Court of Appeal of Louisiana, First Circuit
Dec 28, 2006
947 So. 2d 851 (La. Ct. App. 2006)

Opinion

No. 2006 CA 0459, 2006 CA 0460.

December 28, 2006.

Appeal from the 18th Judicial District Court Parish of West Baton Rouge, State of Louisiana No. 30,913 consolidated with 31,213; Division "A", The Honorable James J. Best, Judge Presiding.

Daniel A. Claitor, Baton Rouge, LA, Counsel for Plaintiffs/Appellants, Dawn Leonard Creel, Stormy Marie Leonard.

Edward O. Taulbee, IV, Lafayette, LA, Counsel for Defendants/Appellees, Southern Farm Bureau Casualty Insurance Company, Robert Morris, Francis Dale Morris.

BEFORE: PETTIGREW, DOWNING AND HUGHES, JJ.

HUGHES, JJ concurs.



Dawn Leonard Creel, as tutrix of and on behalf of her minor child, Stormy Marie Leonard, appeals a judgment entered pursuant to her suit for the wrongful death and survival of Stormy's father, John Bagwell, in an automobile accident. Defendant, Southern Farm Bureau Casualty Insurance Company (SFB), answered the appeal. For the following reasons we affirm the judgment of the trial court.

Richard Bagwell, the father of John Bagwell, and Dawn Leonard Creel, as tutrix of Stormy Marie Leonard, both filed suit for survival damages and wrongful death. These suits were consolidated, and Ms. Creel was subsequently confirmed as the proper plaintiff.

At the close of the case, the trial court dismissed Ms. Creel's survival action by directed verdict. This matter is not on appeal.

PERTINENT FACTS AND HISTORY

This suit arises from a pre-dawn accident on September 28, 1999. Mr. Bagwell drove his pick-up truck into the side of a Mack truck pulling a large tractor-trailer, which was crossing his lane of travel while turning left from a driveway onto Louisiana Highway 620. Mr. Bagwell apparently did not see the truck in his lane. The record reflects that he died almost instantaneously on impact.

After the trial, the trial court entered judgment consistent with the jury's verdict. The judgment ruled that the Mack truck driver, Ralph Javius's negligence was a cause-in-fact of the accident; that Mr. Bagwell's negligence was also a cause-in-fact of the accident; that each party was 50% at fault in causing the accident; that Stormy suffered damage as a result of the accident; and that fair compensation for her damages were as follows:

The caption incorrectly refers to Mr. Javius as Ralph Javins.

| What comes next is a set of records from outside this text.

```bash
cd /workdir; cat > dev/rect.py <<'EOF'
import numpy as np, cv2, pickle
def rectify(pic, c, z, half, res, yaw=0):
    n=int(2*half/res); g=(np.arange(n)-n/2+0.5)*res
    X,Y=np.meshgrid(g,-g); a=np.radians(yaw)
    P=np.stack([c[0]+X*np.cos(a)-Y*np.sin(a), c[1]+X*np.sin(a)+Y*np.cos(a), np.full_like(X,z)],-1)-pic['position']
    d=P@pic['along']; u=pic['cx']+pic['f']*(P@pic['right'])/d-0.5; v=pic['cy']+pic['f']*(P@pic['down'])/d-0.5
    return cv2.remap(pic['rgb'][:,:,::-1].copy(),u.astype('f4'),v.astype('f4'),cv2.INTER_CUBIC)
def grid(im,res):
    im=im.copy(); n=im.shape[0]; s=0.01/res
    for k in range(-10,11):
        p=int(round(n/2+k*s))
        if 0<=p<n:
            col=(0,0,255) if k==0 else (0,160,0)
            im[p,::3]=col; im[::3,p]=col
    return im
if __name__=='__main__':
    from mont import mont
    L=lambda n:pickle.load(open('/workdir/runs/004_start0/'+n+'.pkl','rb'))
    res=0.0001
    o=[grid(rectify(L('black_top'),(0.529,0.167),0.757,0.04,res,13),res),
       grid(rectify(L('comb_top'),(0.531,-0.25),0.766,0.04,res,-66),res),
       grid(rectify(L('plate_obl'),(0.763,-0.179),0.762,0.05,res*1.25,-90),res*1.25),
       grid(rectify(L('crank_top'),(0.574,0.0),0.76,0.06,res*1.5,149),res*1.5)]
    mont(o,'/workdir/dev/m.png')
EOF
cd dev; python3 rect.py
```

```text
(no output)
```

Loss of love, affection, and companionship, grief and anguish (past, present and future) $100,000.00 Loss of services and support (past, present and future, Until Stormy reaches age 18) $30,000.00

The judgment then decreed judgment in favor of Ms. Creel and against SFB in the amount of $65,000.00 plus interest from date of demand. The judgment deferred to a subsequent proceeding the assessment of costs.

From this judgment, Ms. Creel appeals, asserting five assignments of error, summarized as follows:

1. The trial court erred in allowing the jury to see re-enactment videos that did not accurately depict the movement and visibility of the tractor-trailer that caused Mr. Bagwell's death.

2. The trial court erred in failing to have Mr. Javius located for rebuttal or in failing to grant a new trial to allow Ms. Creel to rebut the evidence of the defendants' accident reconstructionist.

3. The trial court erred in limiting Stormy's economic damages, allowing them to extend only until her eighteenth birthday.

4. The jury erred in finding Mr. Bagwell to be 50% at fault where the evidence clearly shows that Mr. Javius's tractor-trailer obstructed Mr. Bagwell's lane of travel.

5. The jury erred in awarding an abusively low amount of general damages to Stormy.

SFB answered the appeal, raising four assignments of error, summarized as follows:

1. The jury erred in assessing only 50% fault against Mr. Bagwell.

2. The trial court erred in allowing Ms. Creel's economic expert to testify regarding Mr. Bagwell's gross wages to support a loss of support claim.

3. The jury's award of $30,000.00 for loss of support is not based on facts to be found in the record.

4. The trial court erred in not assessing 50% of the jury costs and meals to Ms. Creel.

DISCUSSION

First Assignment of Error

In support of her first assignment of error, Ms. Creel argues that the videos prepared by SFB's expert are unduly prejudicial because they do not accurately depict what they purport to represent. She argues that a newer, brighter truck with new reflective tape was used in the videos. She asserts that the truck did not pull into the highway in the same speed and manner as in the accident. She argues that the jury was prejudiced and misled because the videos implanted a vision in the jury's mind that a highly visible trailer was the only possible scenario for the accident.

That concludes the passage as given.